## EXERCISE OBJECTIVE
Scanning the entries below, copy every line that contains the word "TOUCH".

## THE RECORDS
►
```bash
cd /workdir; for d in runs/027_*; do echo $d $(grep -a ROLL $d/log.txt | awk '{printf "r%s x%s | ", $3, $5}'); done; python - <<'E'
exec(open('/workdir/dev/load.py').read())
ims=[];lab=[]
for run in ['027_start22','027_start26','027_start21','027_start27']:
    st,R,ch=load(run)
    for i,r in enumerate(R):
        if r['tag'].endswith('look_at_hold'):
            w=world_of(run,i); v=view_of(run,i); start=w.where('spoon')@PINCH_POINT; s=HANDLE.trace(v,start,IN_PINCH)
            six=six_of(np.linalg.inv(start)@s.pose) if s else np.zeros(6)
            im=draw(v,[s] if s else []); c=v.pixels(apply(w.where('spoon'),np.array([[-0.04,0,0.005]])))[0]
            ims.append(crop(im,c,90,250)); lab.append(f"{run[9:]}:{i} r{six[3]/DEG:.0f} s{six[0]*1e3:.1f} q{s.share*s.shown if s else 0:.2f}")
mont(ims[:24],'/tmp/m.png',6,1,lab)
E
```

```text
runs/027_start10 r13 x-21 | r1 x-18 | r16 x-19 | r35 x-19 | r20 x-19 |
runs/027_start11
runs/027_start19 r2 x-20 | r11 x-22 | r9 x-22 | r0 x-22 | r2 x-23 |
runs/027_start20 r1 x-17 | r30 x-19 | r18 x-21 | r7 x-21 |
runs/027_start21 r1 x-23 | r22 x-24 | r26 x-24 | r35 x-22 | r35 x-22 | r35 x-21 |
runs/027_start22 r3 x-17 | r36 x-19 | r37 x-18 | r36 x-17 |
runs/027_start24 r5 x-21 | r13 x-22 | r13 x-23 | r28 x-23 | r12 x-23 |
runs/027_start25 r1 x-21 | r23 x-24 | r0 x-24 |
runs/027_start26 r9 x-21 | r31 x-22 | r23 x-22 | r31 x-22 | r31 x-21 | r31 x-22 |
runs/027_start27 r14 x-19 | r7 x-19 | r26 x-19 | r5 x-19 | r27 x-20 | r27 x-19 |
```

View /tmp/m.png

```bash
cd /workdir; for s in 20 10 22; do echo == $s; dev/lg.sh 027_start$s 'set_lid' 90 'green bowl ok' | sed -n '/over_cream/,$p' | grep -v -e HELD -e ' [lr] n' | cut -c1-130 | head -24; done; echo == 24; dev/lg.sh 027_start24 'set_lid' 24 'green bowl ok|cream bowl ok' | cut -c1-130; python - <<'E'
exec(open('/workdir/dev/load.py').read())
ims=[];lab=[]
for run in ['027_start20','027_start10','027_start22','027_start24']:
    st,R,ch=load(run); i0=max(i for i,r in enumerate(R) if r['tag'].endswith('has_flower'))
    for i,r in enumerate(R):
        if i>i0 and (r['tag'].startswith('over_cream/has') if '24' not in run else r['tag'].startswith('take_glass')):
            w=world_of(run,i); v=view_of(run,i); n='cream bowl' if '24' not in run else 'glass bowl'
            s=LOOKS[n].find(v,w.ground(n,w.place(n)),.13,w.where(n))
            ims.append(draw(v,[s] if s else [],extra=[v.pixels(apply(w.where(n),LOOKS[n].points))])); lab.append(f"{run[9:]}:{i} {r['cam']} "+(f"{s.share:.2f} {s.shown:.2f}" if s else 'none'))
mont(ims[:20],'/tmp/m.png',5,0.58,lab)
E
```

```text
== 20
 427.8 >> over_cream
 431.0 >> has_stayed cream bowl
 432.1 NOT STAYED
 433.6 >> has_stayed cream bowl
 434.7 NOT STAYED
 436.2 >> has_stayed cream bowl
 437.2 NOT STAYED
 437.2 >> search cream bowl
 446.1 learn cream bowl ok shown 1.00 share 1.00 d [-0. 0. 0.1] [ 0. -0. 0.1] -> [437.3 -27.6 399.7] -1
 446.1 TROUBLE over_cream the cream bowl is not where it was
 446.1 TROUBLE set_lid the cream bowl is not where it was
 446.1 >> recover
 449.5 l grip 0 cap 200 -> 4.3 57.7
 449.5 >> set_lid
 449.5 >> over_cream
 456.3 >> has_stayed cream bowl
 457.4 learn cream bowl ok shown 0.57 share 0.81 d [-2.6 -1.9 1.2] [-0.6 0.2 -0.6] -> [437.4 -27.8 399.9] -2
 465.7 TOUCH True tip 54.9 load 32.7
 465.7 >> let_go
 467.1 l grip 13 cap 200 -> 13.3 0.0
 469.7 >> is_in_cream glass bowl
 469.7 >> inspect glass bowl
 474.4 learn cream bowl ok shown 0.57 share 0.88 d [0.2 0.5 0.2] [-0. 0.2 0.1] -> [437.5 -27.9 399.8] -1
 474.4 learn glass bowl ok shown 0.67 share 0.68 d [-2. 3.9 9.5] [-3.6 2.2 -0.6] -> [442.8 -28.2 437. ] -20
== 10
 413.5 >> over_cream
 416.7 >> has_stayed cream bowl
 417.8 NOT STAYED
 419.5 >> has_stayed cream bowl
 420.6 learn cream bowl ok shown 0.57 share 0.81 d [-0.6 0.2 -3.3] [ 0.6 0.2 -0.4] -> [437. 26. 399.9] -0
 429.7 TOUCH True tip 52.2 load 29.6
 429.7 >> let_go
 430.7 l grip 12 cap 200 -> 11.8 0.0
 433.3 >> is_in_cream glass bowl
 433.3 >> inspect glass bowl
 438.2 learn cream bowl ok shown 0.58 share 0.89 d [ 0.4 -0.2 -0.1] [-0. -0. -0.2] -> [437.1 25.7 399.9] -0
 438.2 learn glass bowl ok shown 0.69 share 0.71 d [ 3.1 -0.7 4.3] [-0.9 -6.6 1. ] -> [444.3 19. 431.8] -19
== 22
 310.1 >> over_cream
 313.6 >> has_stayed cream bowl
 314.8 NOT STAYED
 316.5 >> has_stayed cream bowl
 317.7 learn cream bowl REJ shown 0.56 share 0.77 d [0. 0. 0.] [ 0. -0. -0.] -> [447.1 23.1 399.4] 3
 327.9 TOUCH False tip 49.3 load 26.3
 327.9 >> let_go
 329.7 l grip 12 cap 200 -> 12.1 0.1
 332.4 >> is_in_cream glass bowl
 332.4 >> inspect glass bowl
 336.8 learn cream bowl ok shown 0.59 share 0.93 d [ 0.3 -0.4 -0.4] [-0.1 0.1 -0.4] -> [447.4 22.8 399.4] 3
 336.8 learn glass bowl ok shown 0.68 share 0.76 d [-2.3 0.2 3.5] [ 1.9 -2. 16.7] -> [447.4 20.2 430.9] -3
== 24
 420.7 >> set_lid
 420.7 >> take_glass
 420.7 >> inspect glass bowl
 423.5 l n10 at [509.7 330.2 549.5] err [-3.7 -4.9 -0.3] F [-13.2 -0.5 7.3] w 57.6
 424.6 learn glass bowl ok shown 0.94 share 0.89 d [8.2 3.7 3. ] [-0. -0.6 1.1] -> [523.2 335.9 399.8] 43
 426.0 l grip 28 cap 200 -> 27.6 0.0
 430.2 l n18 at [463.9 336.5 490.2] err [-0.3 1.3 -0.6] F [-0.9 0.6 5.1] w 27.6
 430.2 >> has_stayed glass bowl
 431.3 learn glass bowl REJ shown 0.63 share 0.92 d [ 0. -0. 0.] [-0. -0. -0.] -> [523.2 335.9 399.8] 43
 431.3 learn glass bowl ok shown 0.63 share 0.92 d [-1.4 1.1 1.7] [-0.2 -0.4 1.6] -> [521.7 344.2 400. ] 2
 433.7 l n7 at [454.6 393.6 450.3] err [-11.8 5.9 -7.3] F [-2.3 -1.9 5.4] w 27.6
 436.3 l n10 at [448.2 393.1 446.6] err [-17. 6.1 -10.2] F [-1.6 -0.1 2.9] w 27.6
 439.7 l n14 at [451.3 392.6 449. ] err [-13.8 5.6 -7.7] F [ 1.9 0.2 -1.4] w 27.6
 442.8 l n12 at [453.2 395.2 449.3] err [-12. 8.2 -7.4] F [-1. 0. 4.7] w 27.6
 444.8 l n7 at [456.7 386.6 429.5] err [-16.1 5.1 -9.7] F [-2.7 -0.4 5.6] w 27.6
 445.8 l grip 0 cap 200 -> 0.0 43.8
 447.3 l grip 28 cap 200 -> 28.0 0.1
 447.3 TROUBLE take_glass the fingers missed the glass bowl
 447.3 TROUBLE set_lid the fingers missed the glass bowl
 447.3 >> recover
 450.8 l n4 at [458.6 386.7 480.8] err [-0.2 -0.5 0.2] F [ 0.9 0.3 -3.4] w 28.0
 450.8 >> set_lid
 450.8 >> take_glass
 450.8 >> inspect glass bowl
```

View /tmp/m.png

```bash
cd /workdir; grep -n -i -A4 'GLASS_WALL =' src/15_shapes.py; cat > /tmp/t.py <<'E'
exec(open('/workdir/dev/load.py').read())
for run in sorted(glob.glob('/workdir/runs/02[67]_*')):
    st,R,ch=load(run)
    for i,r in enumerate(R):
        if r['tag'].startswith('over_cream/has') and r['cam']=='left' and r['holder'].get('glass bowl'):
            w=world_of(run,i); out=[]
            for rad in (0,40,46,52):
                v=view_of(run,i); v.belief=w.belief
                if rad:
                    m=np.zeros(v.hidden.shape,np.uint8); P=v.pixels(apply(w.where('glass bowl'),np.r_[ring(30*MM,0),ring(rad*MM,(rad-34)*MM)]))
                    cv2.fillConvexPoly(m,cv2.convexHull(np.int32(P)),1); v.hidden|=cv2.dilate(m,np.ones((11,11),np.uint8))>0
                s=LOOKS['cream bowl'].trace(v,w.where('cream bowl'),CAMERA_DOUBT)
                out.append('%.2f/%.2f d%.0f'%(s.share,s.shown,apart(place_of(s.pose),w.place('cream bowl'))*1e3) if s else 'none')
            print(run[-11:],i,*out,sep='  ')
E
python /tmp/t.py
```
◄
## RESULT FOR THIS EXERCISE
 465.7 TOUCH True tip 54.9 load 32.7
 429.7 TOUCH True tip 52.2 load 29.6
 327.9 TOUCH False tip 49.3 load 26.3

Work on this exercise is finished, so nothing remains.